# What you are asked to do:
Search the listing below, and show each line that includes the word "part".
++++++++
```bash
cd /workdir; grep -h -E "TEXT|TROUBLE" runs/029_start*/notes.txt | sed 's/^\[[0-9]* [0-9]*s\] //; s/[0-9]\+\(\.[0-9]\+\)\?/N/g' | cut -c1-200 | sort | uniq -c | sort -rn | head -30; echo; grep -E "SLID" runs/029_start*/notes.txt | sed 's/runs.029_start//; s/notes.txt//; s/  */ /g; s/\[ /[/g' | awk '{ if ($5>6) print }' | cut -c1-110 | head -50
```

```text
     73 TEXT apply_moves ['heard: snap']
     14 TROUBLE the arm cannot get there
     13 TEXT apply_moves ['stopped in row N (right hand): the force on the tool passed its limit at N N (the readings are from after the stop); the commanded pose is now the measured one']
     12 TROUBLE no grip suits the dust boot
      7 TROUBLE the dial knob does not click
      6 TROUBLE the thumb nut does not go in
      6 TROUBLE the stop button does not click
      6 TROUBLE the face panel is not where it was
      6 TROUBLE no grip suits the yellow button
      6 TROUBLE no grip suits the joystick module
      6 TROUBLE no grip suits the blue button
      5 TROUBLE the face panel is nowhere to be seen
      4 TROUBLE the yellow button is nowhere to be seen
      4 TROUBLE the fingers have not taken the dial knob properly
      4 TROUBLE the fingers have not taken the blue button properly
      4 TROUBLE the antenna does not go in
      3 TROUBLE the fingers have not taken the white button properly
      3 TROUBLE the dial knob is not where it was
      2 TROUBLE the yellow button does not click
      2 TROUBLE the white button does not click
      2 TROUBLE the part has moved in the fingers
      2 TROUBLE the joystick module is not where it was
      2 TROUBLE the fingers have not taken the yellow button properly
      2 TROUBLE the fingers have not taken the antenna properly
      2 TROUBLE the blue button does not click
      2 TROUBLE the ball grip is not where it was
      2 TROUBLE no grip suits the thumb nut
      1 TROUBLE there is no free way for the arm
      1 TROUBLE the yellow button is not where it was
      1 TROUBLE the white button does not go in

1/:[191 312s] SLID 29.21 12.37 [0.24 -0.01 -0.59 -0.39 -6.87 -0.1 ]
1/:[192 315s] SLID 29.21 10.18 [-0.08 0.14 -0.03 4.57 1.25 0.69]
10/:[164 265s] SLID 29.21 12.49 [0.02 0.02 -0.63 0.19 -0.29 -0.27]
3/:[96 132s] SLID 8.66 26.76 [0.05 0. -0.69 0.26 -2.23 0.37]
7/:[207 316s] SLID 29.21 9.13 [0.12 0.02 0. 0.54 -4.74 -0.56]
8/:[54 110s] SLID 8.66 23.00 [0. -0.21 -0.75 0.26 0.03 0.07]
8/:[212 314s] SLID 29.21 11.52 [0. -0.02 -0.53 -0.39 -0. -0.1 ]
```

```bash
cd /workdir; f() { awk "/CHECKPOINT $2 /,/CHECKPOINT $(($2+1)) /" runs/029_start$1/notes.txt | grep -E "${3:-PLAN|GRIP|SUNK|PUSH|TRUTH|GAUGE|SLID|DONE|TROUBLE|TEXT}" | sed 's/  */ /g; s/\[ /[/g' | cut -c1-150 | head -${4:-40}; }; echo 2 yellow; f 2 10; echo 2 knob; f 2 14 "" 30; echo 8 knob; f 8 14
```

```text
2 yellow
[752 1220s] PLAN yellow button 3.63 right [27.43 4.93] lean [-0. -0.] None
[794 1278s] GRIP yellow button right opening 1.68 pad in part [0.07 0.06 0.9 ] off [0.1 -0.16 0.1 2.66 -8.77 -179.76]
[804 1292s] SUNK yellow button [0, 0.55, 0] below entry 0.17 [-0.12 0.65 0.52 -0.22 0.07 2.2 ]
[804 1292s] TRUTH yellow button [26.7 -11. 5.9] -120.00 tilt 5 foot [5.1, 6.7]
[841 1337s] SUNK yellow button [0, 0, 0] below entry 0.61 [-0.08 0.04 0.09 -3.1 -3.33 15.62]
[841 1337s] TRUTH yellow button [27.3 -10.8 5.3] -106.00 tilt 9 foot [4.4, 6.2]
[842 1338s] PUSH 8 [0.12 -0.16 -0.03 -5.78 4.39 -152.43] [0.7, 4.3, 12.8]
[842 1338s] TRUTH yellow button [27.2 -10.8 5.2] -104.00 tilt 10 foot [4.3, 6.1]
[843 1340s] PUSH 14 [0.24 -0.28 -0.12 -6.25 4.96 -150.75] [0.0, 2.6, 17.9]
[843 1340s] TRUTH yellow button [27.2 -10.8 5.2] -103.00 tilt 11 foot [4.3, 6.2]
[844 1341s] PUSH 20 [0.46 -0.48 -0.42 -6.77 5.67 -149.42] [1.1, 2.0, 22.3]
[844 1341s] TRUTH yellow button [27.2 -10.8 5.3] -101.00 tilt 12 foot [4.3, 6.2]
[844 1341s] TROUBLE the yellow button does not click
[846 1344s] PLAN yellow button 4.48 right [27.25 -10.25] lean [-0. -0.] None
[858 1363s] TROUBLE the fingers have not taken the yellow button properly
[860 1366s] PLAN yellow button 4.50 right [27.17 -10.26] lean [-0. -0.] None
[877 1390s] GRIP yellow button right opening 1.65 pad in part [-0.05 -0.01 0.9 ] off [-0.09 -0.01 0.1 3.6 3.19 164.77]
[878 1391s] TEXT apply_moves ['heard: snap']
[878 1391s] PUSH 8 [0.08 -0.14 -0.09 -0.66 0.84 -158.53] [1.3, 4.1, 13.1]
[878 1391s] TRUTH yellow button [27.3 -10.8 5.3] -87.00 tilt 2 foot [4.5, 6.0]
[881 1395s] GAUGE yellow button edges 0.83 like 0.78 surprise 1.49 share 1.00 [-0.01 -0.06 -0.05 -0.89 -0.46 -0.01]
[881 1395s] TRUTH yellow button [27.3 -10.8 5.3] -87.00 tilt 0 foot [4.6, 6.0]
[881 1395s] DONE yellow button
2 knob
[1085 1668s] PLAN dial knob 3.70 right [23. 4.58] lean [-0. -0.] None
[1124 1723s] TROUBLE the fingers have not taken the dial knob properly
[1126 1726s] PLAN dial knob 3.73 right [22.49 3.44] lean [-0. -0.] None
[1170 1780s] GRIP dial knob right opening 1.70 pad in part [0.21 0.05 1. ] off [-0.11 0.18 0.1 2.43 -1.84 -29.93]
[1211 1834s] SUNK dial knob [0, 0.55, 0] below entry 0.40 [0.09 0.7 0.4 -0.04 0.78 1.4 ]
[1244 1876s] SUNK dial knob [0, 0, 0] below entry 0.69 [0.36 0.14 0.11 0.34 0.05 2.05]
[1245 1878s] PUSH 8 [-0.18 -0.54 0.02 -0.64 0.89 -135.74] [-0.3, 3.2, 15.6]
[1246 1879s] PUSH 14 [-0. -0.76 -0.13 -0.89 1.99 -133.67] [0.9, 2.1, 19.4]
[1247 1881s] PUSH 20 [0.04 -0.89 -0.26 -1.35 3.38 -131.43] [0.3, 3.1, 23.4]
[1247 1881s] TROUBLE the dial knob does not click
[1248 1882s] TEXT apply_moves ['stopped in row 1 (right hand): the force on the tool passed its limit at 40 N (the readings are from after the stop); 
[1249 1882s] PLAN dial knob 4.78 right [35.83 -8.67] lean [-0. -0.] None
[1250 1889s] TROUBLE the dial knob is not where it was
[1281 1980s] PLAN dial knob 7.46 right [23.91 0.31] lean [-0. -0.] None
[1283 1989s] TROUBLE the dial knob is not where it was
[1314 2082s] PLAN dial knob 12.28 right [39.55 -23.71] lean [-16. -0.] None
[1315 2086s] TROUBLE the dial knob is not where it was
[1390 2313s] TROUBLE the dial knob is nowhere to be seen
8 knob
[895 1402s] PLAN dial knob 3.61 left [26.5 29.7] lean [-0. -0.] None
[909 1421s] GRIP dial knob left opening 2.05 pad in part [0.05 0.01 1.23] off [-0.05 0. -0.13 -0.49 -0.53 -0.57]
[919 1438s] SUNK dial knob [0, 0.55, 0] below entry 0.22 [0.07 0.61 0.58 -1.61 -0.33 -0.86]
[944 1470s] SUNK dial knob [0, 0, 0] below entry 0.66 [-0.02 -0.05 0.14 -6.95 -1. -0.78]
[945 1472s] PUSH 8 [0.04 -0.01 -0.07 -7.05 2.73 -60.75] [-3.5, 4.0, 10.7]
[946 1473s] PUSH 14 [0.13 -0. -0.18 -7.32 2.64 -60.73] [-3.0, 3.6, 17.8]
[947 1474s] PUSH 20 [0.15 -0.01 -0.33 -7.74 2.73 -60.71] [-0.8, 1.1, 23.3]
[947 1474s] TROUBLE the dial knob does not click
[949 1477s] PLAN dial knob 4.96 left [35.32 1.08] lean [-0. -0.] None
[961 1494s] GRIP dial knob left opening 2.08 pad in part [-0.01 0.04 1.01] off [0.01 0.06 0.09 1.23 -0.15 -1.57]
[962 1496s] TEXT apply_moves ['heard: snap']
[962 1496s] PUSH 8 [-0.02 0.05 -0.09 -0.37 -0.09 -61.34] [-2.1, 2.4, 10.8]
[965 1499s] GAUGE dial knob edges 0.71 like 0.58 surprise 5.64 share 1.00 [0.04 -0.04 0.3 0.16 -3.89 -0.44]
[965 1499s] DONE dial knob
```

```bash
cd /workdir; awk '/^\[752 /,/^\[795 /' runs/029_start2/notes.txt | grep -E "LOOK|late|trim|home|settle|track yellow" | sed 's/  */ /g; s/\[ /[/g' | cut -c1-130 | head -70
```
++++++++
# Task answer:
      2 TROUBLE the part has moved in the fingers
[794 1278s] GRIP yellow button right opening 1.68 pad in part [0.07 0.06 0.9 ] off [0.1 -0.16 0.1 2.66 -8.77 -179.76]
[877 1390s] GRIP yellow button right opening 1.65 pad in part [-0.05 -0.01 0.9 ] off [-0.09 -0.01 0.1 3.6 3.19 164.77]
[1170 1780s] GRIP dial knob right opening 1.70 pad in part [0.21 0.05 1. ] off [-0.11 0.18 0.1 2.43 -1.84 -29.93]
[909 1421s] GRIP dial knob left opening 2.05 pad in part [0.05 0.01 1.23] off [-0.05 0. -0.13 -0.49 -0.53 -0.57]
[961 1494s] GRIP dial knob left opening 2.08 pad in part [-0.01 0.04 1.01] off [0.01 0.06 0.09 1.23 -0.15 -1.57]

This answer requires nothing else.